Moving Probe Tester, Adapterloser Test, Vektorloser Test (gilt auch für MDA - Manufacturing Defect Analyser)

Anwendungsbereiche:

Flying Probe Tester sind im Prinzip für drei unterschiedliche Einsatzbereiche verfügbar: für den Test von elektronischen Leiterplatten, elektronischen Baugruppen und die Reparatur von elektronischen Baugruppen. Die Tester unterscheiden sich dabei in der Ausstattung und den Fähigkeiten.

Leiterplattentest: Um einen Durchgangs- und Isolationstest durchführen zu können, arbeiten Flying Prober meist mit Spannungen von mehr als 100 Volt. Zudem verfügen Flying Prober über bis zu 20 bewegliche Nadeln für einen hochparallelen Test mit hohem Durchsatz.

Baugruppentest: Diese Systeme arbeiten meist mit 4 beweglichen Nadeln, oftmals auch auf beiden Seiten der Baugruppe. Um auch auf Kontaktflächen zwischen hohen Bauteilen zugreifen zu können, sind die Nadeln meist leicht schräggestellt. Zudem kommt es hier auf eine hohe Fehlerabdeckung an, so dass die Systeme optional mit weiteren Testverfahren ausgestattet werden können.

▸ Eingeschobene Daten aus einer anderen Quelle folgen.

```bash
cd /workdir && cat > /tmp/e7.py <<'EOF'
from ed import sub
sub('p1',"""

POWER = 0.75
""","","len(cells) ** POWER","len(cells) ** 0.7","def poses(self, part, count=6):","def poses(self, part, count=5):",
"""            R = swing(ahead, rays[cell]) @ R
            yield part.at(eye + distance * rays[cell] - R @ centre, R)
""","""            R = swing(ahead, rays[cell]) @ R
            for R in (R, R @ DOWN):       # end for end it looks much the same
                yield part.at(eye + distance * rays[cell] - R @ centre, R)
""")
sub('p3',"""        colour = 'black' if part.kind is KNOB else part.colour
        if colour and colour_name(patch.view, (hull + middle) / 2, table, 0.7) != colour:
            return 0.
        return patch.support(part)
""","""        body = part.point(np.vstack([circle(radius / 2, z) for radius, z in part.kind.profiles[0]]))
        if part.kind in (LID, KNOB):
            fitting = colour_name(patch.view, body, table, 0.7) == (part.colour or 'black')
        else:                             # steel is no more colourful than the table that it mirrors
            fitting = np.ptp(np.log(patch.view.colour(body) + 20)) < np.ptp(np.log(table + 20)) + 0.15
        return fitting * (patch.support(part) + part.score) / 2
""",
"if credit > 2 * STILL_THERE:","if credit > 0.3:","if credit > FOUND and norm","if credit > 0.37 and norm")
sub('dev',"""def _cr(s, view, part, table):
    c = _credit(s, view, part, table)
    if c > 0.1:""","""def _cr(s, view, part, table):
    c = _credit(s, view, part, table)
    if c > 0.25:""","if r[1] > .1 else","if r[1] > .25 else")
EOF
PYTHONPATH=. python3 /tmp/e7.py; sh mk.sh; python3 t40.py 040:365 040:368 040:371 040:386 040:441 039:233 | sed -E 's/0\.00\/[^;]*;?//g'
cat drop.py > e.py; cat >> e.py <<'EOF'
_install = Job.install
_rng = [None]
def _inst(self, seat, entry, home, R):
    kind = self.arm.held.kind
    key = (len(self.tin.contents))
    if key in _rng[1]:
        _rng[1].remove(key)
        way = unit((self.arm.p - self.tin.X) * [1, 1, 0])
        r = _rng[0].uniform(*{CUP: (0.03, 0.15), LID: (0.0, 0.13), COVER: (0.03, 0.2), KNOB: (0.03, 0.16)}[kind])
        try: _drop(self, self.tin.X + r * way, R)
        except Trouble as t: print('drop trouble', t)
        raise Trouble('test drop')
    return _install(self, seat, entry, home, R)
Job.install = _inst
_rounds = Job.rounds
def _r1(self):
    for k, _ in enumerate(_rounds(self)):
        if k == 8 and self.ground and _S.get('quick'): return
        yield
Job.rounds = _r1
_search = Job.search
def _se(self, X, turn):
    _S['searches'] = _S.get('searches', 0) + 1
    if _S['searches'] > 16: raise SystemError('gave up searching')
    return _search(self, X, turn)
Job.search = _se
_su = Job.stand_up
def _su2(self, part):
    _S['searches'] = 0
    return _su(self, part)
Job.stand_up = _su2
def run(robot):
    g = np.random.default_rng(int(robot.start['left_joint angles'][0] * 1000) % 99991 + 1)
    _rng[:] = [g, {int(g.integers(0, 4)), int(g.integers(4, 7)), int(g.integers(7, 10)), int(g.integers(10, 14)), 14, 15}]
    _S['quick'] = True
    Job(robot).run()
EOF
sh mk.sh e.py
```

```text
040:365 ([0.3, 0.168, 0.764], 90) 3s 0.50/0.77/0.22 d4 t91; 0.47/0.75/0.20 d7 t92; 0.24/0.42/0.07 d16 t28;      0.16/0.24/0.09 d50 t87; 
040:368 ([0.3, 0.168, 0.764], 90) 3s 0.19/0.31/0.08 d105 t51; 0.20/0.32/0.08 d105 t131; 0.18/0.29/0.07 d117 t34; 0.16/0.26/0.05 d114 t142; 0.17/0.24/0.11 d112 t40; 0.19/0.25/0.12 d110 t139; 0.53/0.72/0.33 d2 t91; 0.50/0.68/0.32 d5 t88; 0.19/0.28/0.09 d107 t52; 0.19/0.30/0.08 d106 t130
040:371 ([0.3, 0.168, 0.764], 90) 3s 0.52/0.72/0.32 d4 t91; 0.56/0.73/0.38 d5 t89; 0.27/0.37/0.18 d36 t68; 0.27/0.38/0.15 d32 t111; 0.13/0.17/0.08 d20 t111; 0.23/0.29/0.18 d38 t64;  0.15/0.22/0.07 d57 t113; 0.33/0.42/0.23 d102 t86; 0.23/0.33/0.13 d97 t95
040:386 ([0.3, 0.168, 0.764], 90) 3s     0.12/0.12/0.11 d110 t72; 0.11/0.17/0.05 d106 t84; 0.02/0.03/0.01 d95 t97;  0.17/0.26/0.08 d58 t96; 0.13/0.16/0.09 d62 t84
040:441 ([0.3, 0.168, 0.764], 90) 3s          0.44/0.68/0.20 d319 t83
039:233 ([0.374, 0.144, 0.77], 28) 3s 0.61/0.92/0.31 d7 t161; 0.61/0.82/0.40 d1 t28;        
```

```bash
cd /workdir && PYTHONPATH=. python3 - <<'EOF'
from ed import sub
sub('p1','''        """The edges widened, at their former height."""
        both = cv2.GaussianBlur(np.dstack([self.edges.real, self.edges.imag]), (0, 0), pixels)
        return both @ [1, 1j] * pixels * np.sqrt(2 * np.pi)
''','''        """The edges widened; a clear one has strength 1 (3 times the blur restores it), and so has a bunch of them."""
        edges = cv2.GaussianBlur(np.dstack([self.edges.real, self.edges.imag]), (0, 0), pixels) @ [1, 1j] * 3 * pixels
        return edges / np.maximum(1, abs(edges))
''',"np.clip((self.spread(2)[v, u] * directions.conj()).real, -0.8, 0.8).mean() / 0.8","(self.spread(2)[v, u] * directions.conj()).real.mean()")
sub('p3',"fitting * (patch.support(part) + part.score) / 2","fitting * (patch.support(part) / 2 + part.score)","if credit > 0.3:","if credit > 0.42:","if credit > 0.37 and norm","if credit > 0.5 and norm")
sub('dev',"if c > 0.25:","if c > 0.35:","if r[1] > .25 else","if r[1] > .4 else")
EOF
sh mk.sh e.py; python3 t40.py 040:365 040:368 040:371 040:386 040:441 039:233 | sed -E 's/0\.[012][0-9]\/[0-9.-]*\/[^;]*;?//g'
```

Reparaturtest: Diese Systeme arbeiten meist mit nur einem Tastkopf und ein bis zwei Nadeln. Die Fehlersuche auf der Baugruppe erfolgt mittels einer Impedanzanalyse, wobei die Messwerte mit denen einer fehlerfreien Baugruppe verglichen werden. Bei Abweichungen lässt sich auf einen Fehler am jeweiligen Schaltungsknoten schließen. Der Testdurchsatz ist hier eher von untergeordneter Bedeutung. Wichtiger ist eine einfache Handhabung und ein niedriger Anschaffungspreis.

 

Wichtiger Hinweis:

Die hier aufgeführten Informationen wurden mit großer Sorgfalt zusammengestellt, wir übernehmen aber keine Gewähr für die Richtigkeit und Vollständigkeit der Angaben.